Today we are faced with a choice. Go to negative carbon emissions (i.e., no fossil fuel use and carbon recapture) by 2050 or so or go on as we are doing and run out of resources within the next hundred years, along with the loss of much humanity. It’s a formidable societal “addiction” requiring policymakers willing to risk their careers. You can read more about this elsewhere on my site.
Either way, the earth will survive just fine (at least for the next 500M years).

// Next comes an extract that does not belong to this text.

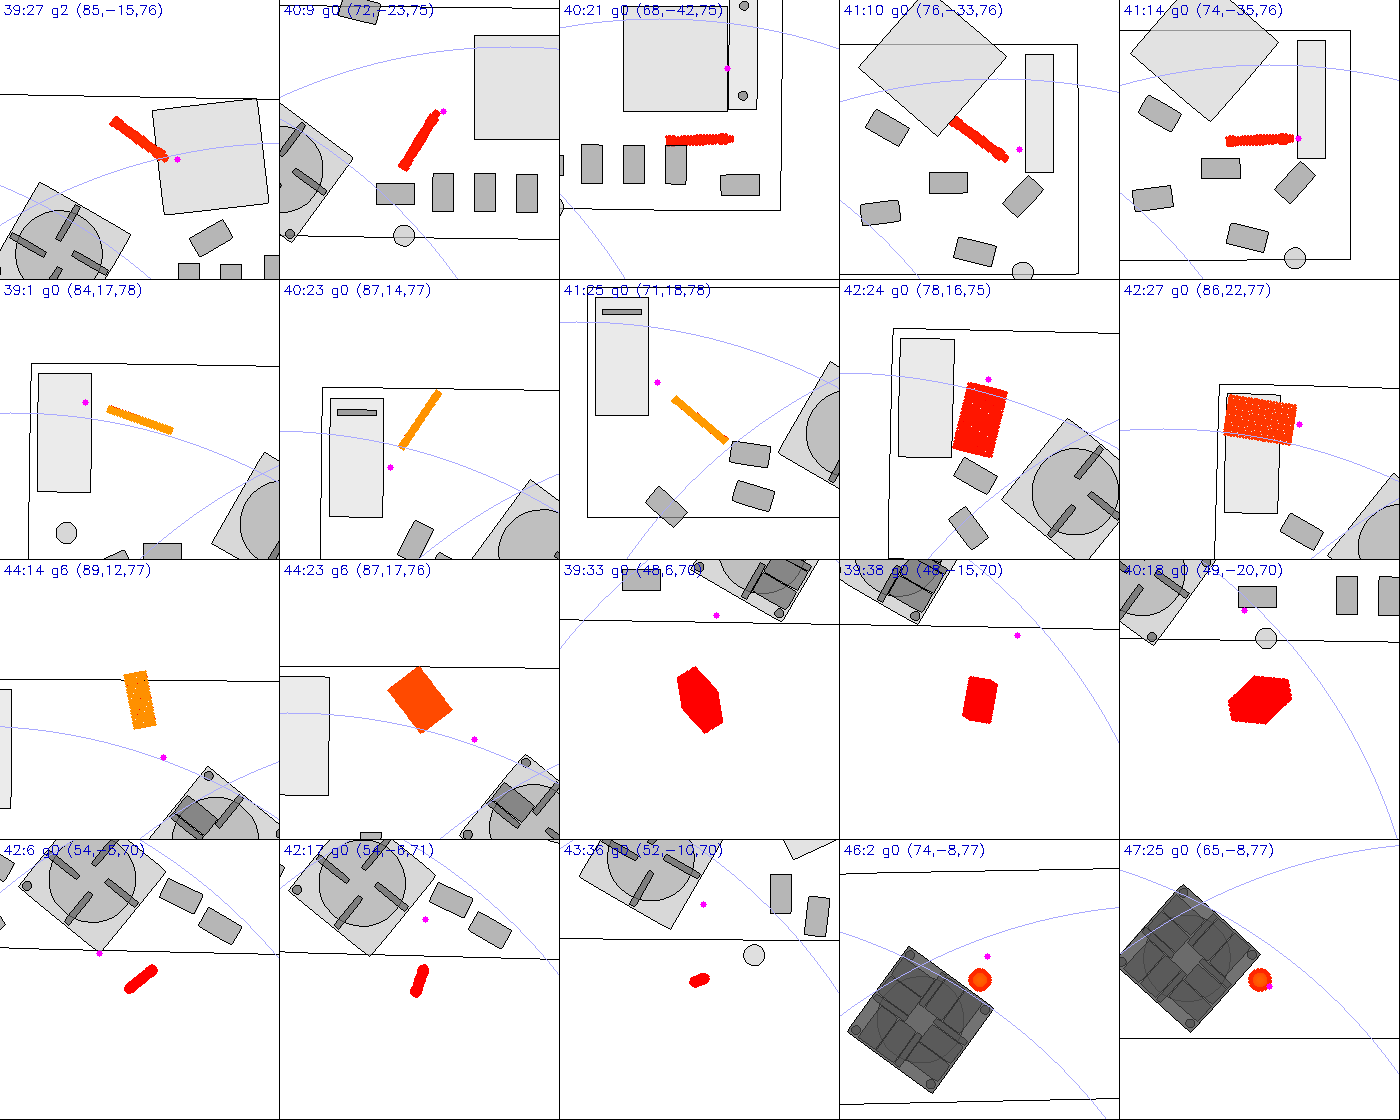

I’ve been presenting NOAA & IPCC climate data. Here’s a look at thr EU’s source, Copernicus. Caution, it’s just as bleak.
We humans evolved a short-term focus because it was adaptive to survival prior to industrialization. Unfortunately, our economy has evolved faster than our brains so now we do things that are not in our long-term interests.
Carl Sagan was likely right when he speculated that intelligent life might be self-extinguishing.
Many of us look down upon the Amish for avoiding the use of modern technologies (in fact they use more of it than we think, e.g., they use cell phones, albeit with many restrictions). But in fact, they might be well ahead of the rest of us. As I wrote on my page last year, one way or another we will go from post-industrialization to micro-industrialization once we either stop using fossil fuels, or they run out within the next 100 years. Alternative energies and muscle power simply will not be able to produce nearly the same energy levels that we rely on today.
Although this will be a difficult (catastrophic?) transition, humanity will likely adjust over the following 100 years, with a much larger proportion of people farming any remaining arable land.